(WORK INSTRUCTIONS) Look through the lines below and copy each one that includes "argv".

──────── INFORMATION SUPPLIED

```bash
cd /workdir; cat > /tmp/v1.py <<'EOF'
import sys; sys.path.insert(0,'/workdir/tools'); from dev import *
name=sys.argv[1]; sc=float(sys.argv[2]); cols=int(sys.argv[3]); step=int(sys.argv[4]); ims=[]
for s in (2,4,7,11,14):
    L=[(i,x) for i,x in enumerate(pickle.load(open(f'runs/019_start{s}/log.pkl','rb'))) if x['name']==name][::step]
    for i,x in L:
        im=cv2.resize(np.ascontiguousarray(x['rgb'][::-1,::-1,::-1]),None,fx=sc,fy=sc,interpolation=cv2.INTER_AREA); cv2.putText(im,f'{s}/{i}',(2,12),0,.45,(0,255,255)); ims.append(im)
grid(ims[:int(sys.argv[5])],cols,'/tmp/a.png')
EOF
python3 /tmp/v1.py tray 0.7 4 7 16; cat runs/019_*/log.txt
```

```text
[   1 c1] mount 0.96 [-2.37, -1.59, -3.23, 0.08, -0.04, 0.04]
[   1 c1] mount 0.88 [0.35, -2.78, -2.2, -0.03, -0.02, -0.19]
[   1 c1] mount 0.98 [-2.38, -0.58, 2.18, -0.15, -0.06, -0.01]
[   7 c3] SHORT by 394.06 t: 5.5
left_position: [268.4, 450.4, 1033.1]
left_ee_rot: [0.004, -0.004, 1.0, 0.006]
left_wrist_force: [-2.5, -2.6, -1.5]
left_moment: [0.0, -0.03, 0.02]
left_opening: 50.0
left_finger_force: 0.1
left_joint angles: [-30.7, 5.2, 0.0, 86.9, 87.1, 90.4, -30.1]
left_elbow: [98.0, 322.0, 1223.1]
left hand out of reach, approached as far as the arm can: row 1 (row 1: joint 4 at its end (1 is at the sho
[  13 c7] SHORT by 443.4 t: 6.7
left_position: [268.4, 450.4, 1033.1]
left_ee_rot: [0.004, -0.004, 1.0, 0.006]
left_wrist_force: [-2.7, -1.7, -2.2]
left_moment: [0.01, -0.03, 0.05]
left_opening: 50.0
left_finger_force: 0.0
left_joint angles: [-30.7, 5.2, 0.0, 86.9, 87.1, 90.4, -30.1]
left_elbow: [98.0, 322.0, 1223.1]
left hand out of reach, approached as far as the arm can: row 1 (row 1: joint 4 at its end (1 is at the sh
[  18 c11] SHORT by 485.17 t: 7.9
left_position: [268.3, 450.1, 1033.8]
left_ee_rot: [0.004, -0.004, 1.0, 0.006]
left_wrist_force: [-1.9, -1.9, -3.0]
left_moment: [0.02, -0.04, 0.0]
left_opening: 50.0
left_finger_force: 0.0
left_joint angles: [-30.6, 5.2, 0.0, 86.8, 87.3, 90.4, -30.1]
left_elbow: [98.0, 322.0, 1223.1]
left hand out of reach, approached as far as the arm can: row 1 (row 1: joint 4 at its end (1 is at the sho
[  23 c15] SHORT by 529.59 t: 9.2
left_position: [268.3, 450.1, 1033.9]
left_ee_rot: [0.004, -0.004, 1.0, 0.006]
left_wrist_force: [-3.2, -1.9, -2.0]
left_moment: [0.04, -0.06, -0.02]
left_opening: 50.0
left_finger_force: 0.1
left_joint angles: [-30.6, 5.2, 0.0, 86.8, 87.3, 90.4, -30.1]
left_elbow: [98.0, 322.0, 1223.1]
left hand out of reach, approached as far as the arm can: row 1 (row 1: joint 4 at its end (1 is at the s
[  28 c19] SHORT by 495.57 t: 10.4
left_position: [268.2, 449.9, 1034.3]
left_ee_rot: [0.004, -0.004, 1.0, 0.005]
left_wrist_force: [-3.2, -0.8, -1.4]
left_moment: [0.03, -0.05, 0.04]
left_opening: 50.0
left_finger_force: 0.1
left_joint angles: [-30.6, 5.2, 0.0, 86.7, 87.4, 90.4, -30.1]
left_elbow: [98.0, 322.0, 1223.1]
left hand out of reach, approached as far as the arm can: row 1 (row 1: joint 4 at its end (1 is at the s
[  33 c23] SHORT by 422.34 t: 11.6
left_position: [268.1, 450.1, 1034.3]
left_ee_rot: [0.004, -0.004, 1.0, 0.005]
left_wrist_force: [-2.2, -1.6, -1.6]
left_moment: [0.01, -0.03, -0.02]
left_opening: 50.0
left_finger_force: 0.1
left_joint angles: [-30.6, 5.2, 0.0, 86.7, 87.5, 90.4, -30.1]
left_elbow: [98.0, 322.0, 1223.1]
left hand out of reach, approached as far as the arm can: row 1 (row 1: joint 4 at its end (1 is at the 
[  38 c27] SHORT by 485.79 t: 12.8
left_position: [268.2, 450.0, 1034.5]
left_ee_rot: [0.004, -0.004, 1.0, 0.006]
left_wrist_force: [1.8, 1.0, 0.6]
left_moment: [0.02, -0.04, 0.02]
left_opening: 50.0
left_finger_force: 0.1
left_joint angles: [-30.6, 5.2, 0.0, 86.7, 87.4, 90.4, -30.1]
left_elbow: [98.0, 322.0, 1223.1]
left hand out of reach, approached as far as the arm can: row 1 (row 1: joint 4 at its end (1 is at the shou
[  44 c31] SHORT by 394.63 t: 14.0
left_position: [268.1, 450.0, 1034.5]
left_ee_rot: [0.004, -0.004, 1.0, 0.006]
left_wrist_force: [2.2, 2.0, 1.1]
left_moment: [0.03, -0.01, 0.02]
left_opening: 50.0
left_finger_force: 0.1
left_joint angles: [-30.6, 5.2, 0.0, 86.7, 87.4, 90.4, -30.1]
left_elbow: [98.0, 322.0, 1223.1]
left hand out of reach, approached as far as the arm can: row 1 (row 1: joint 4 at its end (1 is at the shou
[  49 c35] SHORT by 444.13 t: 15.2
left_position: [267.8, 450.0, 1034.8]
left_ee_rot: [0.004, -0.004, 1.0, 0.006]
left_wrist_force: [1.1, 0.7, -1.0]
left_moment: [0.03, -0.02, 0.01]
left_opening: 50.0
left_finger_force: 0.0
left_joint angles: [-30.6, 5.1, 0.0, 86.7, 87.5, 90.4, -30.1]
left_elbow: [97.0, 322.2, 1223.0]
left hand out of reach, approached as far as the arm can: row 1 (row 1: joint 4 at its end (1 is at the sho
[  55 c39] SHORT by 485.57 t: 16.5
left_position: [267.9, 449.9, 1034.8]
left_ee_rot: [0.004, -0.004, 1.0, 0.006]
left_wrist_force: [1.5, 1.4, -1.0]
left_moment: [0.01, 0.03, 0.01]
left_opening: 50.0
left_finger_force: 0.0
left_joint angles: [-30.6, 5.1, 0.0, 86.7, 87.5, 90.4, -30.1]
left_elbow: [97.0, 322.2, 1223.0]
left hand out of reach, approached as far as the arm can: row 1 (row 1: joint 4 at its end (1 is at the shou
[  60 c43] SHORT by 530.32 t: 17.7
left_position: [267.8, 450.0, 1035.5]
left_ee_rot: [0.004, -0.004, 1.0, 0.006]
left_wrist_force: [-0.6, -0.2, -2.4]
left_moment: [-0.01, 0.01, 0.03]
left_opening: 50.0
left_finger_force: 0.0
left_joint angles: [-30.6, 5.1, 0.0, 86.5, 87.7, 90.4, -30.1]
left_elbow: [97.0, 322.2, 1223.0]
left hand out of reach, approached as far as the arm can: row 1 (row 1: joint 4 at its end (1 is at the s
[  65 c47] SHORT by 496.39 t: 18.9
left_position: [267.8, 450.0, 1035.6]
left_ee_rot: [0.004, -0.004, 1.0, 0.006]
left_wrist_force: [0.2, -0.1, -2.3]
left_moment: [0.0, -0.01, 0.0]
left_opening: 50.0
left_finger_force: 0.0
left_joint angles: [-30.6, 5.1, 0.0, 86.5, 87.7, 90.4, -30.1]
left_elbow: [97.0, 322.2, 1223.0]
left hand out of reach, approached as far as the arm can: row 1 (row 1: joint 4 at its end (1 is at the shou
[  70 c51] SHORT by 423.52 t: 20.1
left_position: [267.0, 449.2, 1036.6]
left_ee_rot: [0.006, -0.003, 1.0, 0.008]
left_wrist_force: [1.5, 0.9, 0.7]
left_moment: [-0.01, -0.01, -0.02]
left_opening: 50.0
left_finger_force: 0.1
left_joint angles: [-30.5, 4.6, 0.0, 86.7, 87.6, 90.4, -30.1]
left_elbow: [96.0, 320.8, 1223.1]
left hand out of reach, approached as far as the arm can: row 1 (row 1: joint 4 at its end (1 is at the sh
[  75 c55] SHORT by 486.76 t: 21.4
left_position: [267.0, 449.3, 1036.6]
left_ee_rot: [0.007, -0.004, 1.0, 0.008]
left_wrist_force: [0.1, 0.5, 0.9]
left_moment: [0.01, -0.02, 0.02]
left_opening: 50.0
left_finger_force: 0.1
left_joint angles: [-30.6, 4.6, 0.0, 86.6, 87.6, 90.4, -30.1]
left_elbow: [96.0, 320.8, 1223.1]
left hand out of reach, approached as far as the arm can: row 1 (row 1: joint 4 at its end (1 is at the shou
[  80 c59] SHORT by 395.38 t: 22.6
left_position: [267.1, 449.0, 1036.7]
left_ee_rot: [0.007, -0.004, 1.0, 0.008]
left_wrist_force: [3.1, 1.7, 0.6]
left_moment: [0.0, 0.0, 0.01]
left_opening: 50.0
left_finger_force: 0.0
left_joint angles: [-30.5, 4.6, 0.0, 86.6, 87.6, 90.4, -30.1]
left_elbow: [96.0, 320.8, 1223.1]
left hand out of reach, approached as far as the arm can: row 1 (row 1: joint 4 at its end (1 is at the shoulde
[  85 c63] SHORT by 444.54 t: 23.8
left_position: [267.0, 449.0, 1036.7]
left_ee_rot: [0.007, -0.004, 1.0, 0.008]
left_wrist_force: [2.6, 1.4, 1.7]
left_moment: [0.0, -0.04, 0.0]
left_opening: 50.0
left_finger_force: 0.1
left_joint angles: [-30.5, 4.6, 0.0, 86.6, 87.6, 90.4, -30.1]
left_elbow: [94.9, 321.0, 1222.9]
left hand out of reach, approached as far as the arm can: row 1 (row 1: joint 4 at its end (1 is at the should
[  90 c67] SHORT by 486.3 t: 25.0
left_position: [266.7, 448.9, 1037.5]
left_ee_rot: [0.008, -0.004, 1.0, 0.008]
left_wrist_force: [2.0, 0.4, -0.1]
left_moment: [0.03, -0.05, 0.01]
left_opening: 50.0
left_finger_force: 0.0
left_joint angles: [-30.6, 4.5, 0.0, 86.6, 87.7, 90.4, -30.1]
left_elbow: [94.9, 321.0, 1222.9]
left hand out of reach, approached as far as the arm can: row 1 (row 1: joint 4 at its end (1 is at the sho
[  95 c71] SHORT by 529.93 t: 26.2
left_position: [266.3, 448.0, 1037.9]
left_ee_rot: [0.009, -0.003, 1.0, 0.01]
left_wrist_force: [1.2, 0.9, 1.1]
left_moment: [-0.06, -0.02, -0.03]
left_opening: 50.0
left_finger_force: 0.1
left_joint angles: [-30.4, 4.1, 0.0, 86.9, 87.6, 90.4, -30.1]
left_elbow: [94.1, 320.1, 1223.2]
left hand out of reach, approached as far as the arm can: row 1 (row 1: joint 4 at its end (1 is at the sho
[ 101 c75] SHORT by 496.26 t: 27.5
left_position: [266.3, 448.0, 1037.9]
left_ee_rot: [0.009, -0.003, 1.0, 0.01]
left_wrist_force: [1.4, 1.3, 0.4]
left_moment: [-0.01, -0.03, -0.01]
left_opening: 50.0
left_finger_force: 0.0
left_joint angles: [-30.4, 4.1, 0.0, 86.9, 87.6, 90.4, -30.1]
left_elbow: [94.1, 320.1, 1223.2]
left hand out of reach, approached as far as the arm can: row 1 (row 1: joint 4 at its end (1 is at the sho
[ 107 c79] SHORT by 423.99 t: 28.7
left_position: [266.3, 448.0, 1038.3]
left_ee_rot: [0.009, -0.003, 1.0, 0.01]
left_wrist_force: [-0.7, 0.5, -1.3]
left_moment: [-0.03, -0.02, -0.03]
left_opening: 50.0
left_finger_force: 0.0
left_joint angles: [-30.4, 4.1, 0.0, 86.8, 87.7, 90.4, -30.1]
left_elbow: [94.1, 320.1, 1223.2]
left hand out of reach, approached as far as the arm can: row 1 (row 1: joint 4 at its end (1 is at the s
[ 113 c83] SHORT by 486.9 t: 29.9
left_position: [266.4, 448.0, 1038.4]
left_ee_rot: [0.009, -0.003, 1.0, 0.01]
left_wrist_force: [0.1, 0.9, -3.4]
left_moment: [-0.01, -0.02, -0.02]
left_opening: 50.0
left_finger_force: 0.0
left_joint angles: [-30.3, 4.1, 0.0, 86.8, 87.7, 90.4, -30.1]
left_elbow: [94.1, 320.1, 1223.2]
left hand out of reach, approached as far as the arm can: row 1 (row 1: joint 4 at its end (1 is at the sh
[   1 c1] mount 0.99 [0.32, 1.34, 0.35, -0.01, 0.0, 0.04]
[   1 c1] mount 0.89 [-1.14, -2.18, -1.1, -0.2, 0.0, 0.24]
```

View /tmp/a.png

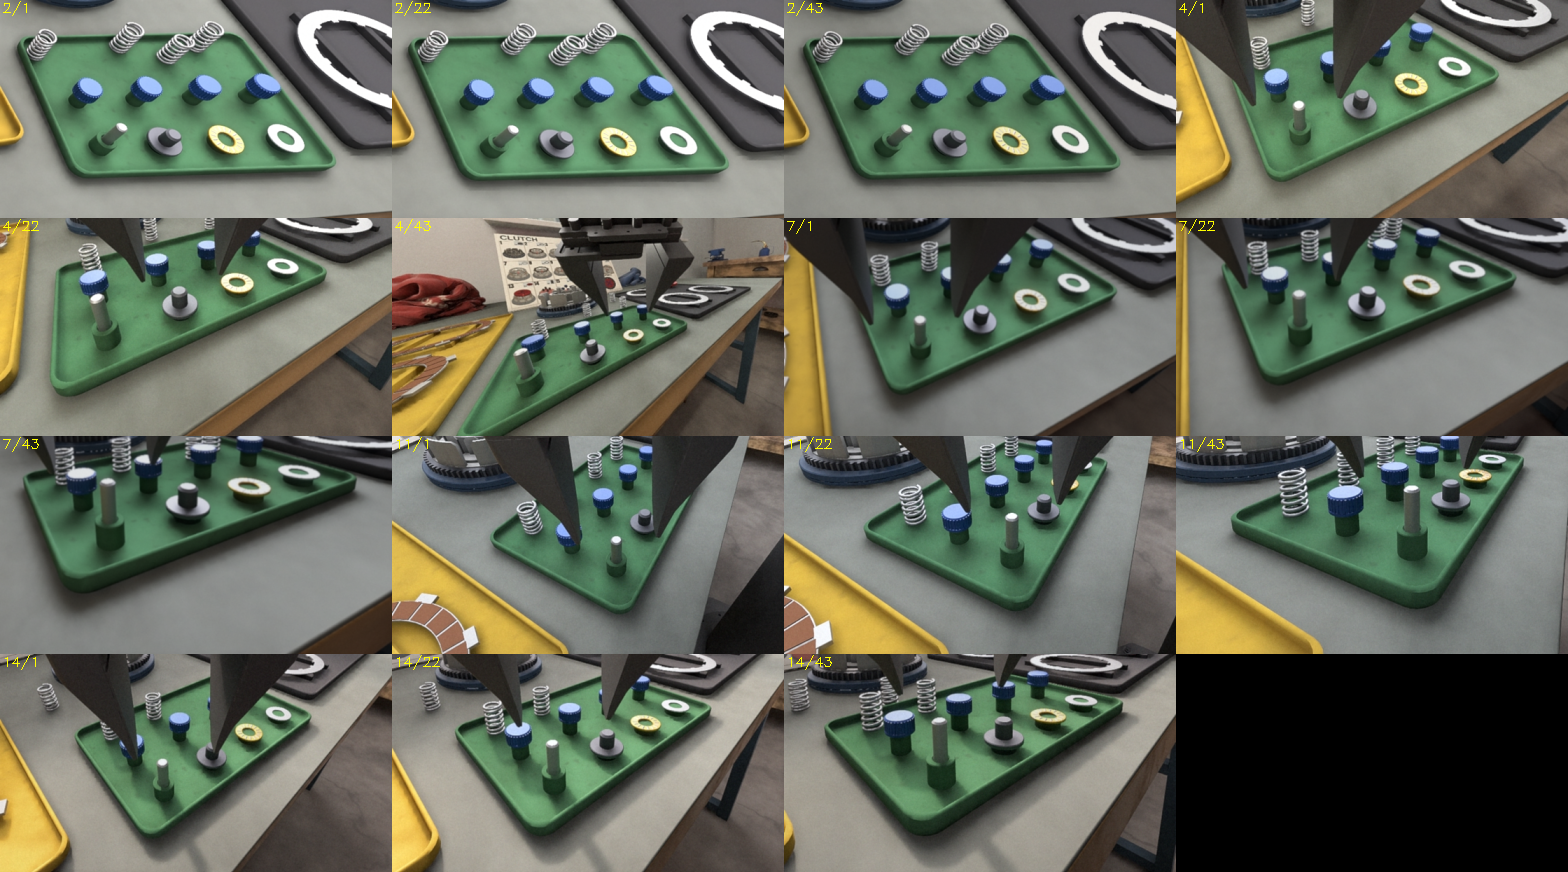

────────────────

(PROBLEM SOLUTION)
name=sys.argv[1]; sc=float(sys.argv[2]); cols=int(sys.argv[3]); step=int(sys.argv[4]); ims=[]
grid(ims[:int(sys.argv[5])],cols,'/tmp/a.png')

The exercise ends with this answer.